Sir John Soane’s Museum, London
The links between Le Corbusier and co and the inspirational architect of Dulwich Picture Gallery and the old Bank of England are explored in a fascinating exhibition in his own house of treasures
If John Soane had only created the combined house and museum that bears his name in Lincoln’s Inn Fields, London – a domestic-scaled pharaoh’s tomb with Alice in Wonderland tricks of scale and perception – his place in history would be assured. But he did far more. There, and in his building for Dulwich Picture Gallery, he helped to form the modern idea of a museum. His (mostly destroyed) headquarters for the Bank of England brought the serene grandeur and spatial complexity of imperial Roman baths to the workplace of financial civil servants. The son of a bricklayer who became one of Britain’s most original architects, his restless imagination generated a trove of ideas that others still mine, two centuries after he lived and worked.

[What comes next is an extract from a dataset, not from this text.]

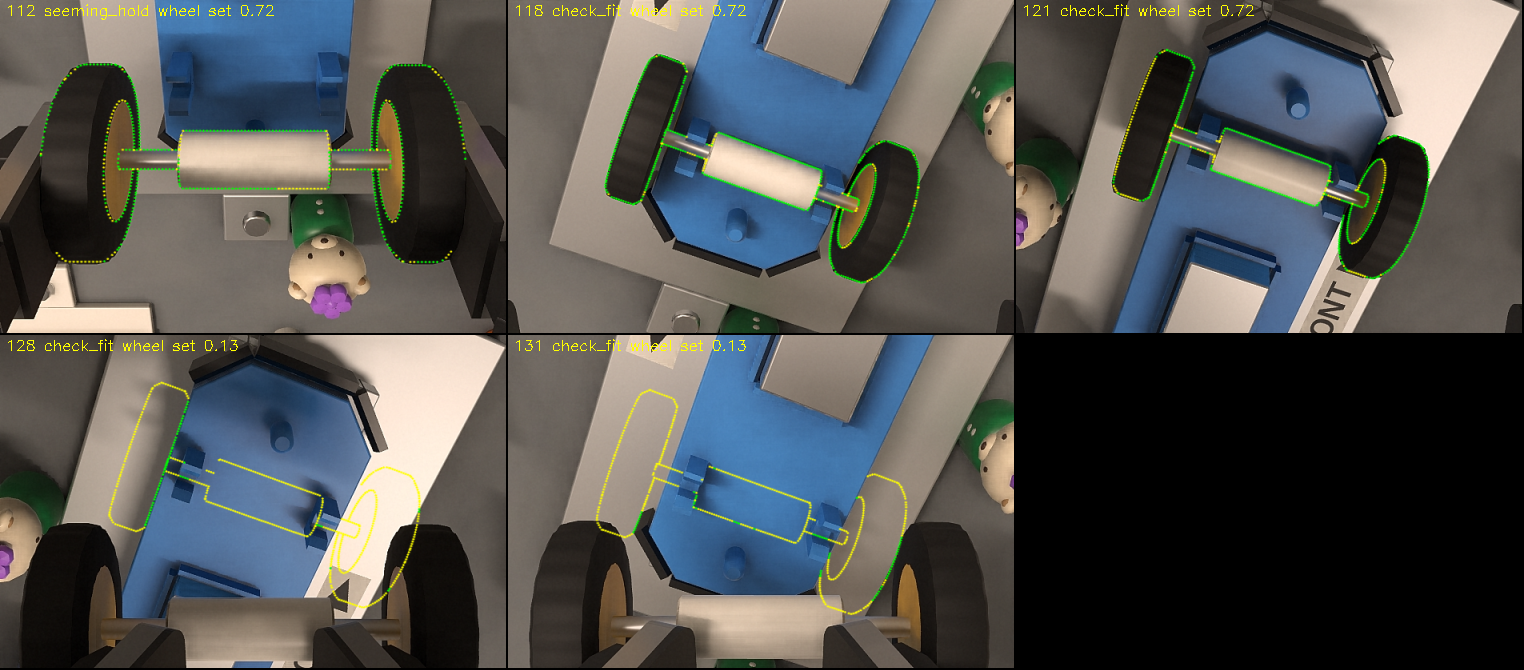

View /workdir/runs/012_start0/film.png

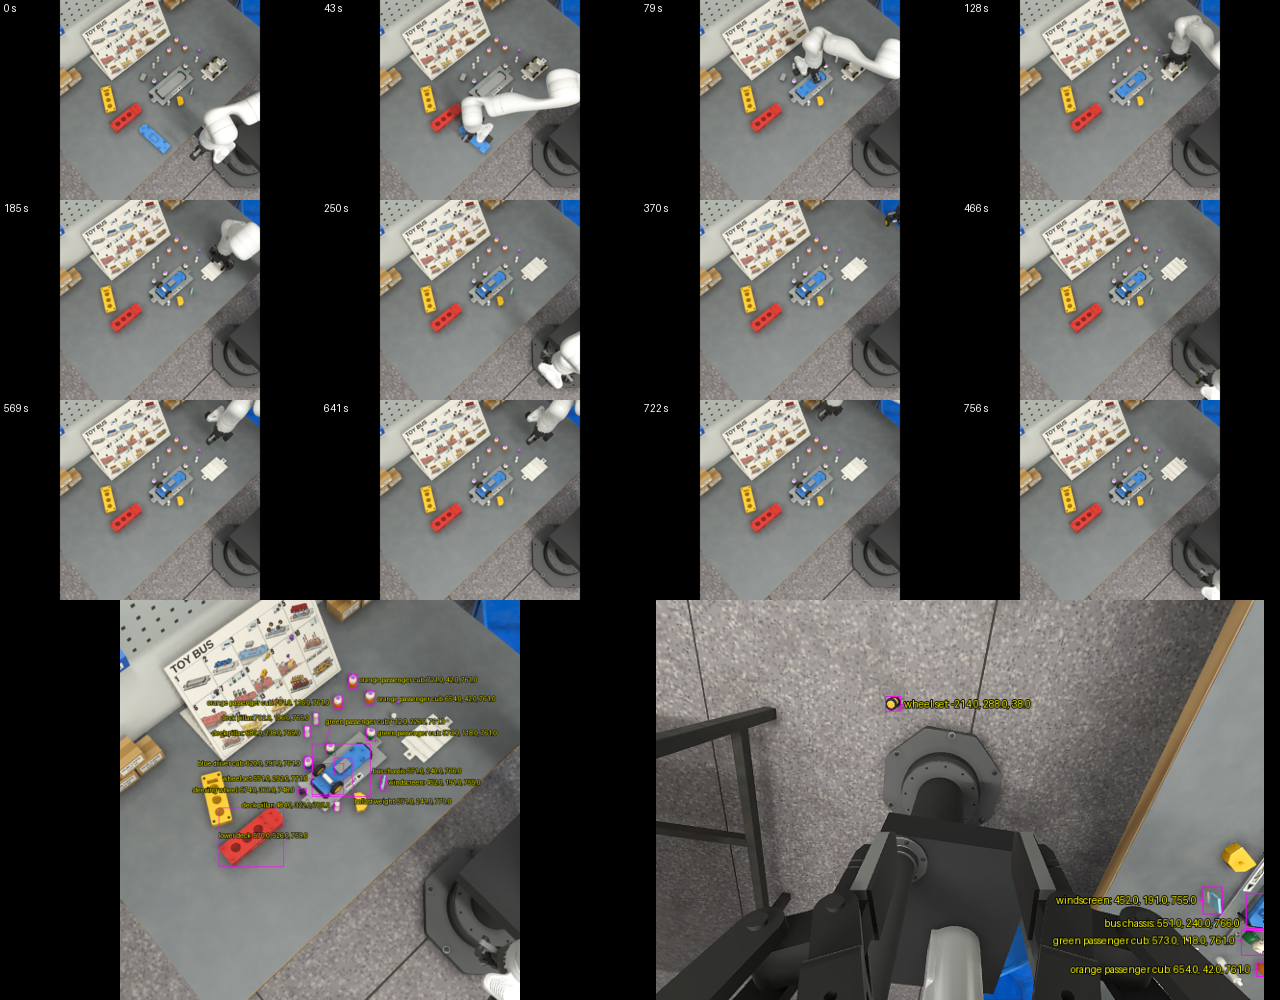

After a period of relative neglect after his death in 1837 aged 83, his work began to be rediscovered in the 1920s. The best-known homage is the classic red telephone box, its shallow dome and reeded decoration frankly borrowed by its architect, Giles Gilbert Scott, from the tomb that Soane created for his wife and himself in Old St Pancras churchyard in London. Versions of the top-lit vaults he designed in Dulwich can be seen in art galleries all over the world. But most of all, according to a new exhibition at his house and museum, he was a prophet of the modernist architecture of the 20th century.